Kubrick muestra esa sucia y terrible historia con una contundencia y una precisión ejemplares. En ella aparecen sus mejores rasgos: unas imágenes cuidadas y compactas, en las que no sobra nada de lo que se ve ni se echa en falta nada que esté fuera de cuadro; y una realización sin fisuras, directa y contundente. El paseo que el general Mireau realiza por las trincheras, para darles ánimos a sus hombres, está mostrado con unas imágenes que no se olvidan. Es un largo plano, un travelling de cien metros a través del que camina el general o se para ante algún soldado, mientras caen las bombas y redobla un tambor militar.

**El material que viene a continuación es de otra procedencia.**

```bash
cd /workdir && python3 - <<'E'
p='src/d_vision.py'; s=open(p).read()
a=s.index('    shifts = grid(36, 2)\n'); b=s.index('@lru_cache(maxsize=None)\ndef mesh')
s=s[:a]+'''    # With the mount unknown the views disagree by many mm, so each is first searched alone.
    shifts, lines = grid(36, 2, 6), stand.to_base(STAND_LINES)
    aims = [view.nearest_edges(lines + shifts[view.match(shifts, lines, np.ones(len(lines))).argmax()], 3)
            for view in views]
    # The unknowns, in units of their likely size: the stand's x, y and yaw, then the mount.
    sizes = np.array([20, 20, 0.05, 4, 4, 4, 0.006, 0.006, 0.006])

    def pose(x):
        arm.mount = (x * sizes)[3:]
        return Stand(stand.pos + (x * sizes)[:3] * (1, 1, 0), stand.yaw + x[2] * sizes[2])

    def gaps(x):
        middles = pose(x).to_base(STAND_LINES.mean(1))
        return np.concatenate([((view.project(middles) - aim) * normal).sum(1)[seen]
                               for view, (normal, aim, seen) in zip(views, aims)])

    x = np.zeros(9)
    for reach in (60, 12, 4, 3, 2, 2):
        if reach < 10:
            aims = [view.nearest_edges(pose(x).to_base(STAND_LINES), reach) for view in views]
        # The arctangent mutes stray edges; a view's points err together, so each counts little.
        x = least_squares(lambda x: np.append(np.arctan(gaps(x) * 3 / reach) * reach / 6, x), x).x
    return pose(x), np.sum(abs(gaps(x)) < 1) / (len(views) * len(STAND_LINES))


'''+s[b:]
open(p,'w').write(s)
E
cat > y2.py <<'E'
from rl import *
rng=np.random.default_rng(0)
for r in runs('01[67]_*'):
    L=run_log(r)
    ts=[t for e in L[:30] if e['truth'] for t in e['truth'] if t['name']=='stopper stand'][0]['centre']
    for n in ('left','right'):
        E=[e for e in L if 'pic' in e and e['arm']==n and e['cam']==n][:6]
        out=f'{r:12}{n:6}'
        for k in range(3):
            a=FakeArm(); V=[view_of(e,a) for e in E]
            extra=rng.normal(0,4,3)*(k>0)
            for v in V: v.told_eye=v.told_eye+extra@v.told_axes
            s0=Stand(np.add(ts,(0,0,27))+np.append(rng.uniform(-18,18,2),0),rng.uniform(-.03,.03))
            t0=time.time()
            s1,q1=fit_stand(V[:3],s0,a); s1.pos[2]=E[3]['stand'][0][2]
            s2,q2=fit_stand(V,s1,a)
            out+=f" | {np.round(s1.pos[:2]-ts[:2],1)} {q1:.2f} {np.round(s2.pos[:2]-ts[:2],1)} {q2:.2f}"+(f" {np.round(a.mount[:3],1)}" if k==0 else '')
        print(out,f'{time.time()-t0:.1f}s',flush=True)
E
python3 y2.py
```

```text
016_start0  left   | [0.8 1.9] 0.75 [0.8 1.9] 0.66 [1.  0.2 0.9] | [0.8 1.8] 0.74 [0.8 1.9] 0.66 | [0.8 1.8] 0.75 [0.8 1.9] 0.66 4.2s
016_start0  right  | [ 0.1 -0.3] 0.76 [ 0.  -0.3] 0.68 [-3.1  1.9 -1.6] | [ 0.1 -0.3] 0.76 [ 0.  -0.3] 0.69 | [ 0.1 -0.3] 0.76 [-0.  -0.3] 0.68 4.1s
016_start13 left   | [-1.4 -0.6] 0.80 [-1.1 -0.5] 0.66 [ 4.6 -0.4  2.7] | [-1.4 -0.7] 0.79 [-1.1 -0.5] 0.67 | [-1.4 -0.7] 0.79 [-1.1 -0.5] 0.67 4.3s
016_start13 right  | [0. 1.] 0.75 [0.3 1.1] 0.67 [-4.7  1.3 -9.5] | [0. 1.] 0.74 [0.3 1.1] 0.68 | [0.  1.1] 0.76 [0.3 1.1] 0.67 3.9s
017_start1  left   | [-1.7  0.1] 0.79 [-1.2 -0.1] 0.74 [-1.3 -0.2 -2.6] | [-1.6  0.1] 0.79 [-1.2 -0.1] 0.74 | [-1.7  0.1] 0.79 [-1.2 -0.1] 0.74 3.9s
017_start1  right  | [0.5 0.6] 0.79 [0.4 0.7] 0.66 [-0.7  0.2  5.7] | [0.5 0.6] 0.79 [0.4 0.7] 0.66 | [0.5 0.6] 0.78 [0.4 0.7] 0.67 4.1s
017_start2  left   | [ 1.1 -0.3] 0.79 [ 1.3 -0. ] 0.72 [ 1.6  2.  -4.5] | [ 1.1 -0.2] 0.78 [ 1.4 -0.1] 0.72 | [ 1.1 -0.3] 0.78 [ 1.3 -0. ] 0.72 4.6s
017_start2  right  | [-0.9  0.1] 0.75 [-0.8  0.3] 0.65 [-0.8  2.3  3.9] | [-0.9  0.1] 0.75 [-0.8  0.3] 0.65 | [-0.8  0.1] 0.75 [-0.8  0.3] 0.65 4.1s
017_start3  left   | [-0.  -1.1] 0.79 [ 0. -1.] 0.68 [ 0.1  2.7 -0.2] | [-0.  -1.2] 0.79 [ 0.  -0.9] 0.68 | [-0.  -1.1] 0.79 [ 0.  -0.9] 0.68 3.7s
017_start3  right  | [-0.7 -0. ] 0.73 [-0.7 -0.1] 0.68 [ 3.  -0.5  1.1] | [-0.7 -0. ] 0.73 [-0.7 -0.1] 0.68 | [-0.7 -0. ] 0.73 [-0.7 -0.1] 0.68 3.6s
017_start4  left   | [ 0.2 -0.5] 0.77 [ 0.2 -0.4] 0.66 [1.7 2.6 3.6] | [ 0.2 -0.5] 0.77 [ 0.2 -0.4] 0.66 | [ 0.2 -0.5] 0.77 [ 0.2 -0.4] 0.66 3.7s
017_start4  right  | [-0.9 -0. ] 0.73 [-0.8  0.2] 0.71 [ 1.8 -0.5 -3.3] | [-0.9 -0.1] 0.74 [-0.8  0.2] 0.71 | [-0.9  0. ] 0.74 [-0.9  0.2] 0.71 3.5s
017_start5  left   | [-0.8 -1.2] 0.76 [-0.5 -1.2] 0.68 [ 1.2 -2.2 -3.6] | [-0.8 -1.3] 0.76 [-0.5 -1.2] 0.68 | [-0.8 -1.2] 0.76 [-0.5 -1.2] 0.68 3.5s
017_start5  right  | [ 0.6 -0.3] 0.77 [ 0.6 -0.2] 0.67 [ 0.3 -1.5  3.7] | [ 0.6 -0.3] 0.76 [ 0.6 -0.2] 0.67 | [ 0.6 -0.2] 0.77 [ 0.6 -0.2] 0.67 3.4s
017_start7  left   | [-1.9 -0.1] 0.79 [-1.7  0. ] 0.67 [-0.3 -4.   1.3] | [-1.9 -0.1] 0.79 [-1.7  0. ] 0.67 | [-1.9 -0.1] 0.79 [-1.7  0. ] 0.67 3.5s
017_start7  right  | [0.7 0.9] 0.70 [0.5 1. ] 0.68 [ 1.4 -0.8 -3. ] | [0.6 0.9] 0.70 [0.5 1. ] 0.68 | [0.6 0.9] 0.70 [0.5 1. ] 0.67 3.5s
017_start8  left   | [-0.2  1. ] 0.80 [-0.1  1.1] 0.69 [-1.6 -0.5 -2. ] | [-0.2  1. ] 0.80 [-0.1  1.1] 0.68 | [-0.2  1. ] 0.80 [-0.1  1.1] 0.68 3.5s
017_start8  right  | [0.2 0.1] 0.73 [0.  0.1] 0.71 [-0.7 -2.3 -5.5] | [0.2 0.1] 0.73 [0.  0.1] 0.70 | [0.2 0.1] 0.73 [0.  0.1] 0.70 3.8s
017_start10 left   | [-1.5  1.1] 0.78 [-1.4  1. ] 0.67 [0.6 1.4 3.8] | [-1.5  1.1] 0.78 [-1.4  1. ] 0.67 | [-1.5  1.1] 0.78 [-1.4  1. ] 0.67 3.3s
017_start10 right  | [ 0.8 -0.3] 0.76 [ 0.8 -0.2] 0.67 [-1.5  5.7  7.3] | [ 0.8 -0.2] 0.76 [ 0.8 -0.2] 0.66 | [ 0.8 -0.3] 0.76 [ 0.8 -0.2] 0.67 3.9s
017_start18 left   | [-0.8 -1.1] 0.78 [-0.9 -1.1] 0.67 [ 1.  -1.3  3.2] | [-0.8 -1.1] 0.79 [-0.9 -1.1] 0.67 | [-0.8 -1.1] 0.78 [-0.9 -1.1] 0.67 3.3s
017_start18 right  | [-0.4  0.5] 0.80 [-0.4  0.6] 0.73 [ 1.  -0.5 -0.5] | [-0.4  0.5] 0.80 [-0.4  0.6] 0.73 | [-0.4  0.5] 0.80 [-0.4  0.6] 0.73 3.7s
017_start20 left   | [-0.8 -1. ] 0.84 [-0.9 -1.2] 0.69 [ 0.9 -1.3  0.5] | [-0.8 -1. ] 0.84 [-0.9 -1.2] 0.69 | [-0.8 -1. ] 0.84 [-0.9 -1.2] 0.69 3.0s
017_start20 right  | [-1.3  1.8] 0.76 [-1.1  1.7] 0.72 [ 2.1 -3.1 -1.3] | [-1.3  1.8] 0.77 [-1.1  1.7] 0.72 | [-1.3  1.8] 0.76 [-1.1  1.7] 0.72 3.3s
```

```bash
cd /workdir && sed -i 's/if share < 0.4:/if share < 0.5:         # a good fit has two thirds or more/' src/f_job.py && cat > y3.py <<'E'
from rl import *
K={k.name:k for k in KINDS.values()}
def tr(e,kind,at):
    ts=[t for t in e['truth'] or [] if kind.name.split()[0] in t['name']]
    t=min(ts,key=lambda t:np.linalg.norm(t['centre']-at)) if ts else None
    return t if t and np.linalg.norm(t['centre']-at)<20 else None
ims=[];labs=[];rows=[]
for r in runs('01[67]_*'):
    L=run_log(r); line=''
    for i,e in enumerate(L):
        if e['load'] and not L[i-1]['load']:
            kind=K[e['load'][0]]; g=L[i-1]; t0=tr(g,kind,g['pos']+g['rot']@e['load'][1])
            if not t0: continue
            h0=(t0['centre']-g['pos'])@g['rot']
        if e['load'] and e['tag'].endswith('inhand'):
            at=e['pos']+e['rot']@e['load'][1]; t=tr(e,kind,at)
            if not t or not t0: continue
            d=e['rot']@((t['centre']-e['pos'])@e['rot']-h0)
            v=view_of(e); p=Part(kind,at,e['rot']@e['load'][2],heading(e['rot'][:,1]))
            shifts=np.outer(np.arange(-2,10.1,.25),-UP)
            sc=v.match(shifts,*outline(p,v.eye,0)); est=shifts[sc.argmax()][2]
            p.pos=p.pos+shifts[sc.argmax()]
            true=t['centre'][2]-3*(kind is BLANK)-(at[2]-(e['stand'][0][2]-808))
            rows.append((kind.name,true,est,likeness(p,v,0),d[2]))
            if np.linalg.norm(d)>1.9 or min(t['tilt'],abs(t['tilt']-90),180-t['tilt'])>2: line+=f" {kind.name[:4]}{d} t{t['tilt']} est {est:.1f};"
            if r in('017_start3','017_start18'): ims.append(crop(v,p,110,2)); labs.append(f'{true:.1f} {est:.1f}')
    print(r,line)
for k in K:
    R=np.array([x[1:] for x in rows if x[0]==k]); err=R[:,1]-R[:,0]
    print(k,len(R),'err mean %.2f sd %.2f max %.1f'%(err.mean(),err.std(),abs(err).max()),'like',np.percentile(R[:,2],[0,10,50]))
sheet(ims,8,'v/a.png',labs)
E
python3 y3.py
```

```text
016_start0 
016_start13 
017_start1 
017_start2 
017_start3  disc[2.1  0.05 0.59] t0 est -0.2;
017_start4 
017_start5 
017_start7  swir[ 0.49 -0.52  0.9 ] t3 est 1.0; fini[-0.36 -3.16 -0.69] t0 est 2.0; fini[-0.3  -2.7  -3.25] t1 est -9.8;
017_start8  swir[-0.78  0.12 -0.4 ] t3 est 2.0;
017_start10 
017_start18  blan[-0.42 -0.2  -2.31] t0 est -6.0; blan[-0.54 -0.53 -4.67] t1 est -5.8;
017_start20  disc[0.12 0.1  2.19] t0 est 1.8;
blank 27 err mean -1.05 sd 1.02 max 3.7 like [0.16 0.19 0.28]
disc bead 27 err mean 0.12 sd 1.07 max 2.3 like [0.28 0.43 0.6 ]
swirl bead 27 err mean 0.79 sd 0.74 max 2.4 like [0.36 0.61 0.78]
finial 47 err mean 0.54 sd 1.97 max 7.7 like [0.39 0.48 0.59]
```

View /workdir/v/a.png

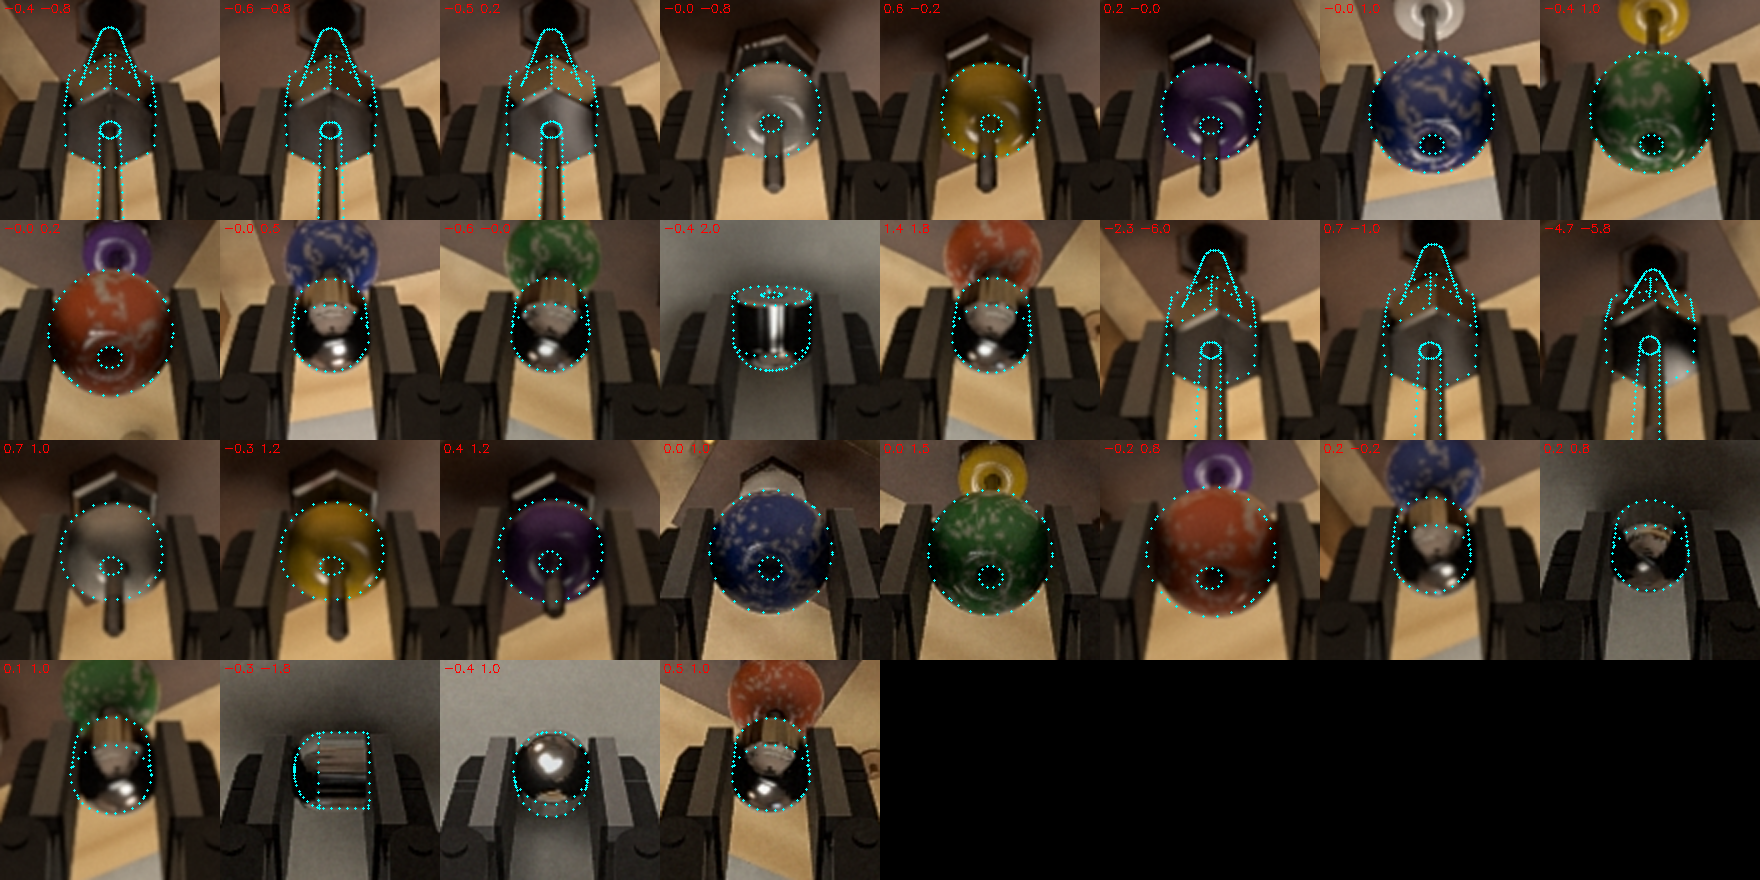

El final está realizado con talento y sensibilidad. Ha pasado lo que ha pasado. El Coronel Dax se para ante la puerta de una taberna y oye cómo sus soldados, borrachos y vulgares, se ríen como bestias mientras piropean a una joven alemana a la el dueño de la taberna obliga a salir a un escenario. Sin que medien palabras, nosotros sabemos que el coronel se asquea de la tropa. Cuando la joven canta, los soldados se ponen serios, cantan también, y lloran: entran en comunión con la joven. El coronel Dax entiende entonces que no todo es un asco. Un sargento llega hasta donde él está y le comunica que el mando ha dado la orden de entrar en batalla inmediatamente. “Déjelos un rato más”, dice.